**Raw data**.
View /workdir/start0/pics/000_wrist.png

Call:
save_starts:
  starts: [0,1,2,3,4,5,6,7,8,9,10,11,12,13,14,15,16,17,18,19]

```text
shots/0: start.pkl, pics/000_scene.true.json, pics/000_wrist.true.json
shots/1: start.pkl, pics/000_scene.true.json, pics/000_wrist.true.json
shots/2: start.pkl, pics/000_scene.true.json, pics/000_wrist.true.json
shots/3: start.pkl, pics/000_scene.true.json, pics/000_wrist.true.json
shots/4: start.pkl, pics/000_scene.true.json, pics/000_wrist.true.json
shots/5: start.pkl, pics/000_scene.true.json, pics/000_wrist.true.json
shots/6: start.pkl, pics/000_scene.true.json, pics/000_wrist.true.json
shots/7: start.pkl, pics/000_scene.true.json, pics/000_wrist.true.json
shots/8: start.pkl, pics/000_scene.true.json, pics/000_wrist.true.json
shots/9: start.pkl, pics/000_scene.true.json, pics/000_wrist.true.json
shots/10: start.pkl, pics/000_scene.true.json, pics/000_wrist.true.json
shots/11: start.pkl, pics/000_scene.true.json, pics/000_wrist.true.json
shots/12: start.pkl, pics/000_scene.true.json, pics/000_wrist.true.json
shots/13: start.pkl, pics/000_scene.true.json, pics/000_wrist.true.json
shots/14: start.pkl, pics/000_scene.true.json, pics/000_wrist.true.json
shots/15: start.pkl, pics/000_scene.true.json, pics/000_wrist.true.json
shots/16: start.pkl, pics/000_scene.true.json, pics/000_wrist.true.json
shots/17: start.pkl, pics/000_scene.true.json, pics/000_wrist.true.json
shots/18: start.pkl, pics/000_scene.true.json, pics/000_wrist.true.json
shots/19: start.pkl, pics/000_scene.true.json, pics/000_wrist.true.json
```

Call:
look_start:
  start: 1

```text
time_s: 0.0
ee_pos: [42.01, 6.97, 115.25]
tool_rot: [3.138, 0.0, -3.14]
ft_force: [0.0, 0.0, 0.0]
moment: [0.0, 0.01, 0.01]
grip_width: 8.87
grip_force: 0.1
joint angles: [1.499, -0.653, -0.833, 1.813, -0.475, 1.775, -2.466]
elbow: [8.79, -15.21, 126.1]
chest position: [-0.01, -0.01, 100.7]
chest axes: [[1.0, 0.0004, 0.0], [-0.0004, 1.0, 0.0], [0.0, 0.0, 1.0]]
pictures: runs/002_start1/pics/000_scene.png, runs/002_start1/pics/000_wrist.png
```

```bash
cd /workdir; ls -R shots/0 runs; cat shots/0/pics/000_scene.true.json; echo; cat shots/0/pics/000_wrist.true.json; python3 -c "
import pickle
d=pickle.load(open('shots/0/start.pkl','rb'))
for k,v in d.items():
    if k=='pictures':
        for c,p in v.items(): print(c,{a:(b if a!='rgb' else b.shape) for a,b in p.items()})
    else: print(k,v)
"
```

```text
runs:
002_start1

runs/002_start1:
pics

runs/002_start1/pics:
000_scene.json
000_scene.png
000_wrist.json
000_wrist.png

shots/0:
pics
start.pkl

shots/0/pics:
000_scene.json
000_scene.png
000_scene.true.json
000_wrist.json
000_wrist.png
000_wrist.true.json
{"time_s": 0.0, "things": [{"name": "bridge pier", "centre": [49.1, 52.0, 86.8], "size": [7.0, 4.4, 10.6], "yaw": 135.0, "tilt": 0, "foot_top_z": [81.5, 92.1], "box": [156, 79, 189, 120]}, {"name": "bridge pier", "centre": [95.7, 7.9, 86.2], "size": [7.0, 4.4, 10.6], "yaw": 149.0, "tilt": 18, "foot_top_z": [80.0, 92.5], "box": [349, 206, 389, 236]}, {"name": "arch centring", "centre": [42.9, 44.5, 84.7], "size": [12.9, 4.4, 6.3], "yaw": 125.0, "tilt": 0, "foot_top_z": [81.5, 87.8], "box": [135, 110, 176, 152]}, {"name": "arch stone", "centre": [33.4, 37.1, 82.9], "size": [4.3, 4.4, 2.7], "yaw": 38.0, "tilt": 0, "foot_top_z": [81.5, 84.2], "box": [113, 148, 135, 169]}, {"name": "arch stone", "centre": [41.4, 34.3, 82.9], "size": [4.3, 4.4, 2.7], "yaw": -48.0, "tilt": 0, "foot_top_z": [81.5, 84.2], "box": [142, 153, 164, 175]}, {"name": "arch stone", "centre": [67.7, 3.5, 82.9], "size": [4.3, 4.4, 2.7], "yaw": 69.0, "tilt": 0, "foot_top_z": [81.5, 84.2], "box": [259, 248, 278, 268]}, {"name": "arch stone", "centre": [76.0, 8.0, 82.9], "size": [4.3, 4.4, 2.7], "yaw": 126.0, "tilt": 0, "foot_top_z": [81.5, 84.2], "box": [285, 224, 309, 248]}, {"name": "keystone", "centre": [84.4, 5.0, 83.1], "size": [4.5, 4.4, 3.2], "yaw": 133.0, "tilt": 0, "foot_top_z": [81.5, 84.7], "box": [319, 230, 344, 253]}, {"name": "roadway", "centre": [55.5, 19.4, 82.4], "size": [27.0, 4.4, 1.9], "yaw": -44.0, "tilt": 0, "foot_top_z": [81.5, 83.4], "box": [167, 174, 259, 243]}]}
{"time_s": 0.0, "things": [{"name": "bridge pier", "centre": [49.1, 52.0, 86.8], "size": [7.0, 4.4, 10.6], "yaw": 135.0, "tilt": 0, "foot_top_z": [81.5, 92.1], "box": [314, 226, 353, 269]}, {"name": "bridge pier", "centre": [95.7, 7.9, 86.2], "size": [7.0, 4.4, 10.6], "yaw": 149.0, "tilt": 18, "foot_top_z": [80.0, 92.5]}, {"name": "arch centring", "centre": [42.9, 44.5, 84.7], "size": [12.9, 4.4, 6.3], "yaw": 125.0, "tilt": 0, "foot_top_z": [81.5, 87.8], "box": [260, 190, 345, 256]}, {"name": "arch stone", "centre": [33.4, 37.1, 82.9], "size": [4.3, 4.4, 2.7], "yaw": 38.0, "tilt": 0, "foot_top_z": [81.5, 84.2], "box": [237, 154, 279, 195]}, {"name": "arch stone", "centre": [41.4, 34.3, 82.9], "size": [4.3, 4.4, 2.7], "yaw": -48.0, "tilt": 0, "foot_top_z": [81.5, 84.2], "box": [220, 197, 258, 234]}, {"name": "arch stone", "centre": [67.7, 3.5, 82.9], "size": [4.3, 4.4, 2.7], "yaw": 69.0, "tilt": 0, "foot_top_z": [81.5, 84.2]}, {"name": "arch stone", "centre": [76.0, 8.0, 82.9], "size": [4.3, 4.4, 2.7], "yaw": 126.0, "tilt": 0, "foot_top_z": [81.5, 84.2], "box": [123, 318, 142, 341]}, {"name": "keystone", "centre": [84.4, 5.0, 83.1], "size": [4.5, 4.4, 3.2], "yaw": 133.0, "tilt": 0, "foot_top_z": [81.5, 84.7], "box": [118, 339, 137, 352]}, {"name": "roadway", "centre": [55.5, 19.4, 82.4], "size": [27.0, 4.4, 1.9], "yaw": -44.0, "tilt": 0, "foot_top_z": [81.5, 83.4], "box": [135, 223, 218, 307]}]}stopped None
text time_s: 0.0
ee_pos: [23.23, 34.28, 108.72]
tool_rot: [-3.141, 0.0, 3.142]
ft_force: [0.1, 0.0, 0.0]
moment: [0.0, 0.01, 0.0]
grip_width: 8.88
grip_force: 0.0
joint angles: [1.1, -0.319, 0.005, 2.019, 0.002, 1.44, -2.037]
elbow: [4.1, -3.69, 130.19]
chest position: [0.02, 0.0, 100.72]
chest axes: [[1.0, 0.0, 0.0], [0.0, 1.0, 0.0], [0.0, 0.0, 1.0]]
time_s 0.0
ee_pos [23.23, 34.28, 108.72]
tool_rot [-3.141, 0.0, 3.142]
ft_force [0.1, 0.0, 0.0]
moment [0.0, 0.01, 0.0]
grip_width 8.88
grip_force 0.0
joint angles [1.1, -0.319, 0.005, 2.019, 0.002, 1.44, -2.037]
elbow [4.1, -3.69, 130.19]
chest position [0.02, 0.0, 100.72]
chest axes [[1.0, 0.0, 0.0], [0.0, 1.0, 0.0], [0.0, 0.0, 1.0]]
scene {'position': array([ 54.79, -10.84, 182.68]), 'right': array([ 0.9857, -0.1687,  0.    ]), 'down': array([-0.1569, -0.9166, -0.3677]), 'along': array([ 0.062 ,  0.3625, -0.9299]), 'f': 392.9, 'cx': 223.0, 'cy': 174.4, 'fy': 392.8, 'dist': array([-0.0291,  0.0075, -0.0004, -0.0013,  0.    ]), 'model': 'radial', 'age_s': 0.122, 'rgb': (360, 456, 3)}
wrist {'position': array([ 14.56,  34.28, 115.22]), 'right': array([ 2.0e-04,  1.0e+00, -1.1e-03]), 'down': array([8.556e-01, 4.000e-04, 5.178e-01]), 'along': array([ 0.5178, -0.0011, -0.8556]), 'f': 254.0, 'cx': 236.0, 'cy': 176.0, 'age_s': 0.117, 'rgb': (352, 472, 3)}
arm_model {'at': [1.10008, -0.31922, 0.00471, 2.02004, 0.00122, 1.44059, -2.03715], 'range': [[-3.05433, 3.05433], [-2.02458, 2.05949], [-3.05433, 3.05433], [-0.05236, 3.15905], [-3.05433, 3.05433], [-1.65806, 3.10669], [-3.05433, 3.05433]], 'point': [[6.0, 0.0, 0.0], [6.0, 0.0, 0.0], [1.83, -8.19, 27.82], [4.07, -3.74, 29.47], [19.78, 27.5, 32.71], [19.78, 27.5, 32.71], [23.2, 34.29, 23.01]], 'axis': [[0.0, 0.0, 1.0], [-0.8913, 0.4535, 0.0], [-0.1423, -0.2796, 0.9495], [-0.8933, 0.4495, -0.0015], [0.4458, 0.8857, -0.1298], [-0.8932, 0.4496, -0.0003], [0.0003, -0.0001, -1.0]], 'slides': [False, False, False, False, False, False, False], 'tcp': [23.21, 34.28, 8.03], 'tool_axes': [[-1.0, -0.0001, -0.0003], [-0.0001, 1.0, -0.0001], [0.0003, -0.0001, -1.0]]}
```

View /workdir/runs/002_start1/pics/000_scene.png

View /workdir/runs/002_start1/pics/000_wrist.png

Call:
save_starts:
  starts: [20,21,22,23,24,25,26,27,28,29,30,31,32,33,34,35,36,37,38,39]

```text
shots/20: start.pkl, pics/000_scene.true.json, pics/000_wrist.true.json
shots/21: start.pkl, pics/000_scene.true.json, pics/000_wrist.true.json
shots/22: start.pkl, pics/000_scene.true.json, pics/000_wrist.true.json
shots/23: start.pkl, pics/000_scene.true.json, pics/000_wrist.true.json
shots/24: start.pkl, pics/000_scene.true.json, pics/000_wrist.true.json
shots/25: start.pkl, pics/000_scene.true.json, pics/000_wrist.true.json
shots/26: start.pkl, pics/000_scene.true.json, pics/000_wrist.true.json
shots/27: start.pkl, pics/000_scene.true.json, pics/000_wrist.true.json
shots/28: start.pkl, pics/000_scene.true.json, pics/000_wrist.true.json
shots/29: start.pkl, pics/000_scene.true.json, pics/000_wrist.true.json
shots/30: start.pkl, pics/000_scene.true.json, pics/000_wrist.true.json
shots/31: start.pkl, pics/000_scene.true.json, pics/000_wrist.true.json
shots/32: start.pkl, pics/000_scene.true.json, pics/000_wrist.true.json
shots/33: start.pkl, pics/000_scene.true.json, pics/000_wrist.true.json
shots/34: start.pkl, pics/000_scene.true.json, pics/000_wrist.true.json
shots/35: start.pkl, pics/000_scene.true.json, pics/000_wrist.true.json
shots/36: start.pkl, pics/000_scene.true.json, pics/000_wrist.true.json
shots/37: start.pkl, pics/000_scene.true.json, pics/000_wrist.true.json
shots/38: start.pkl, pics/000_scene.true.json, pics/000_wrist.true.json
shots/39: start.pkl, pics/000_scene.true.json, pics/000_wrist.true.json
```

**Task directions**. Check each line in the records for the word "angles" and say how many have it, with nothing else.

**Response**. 3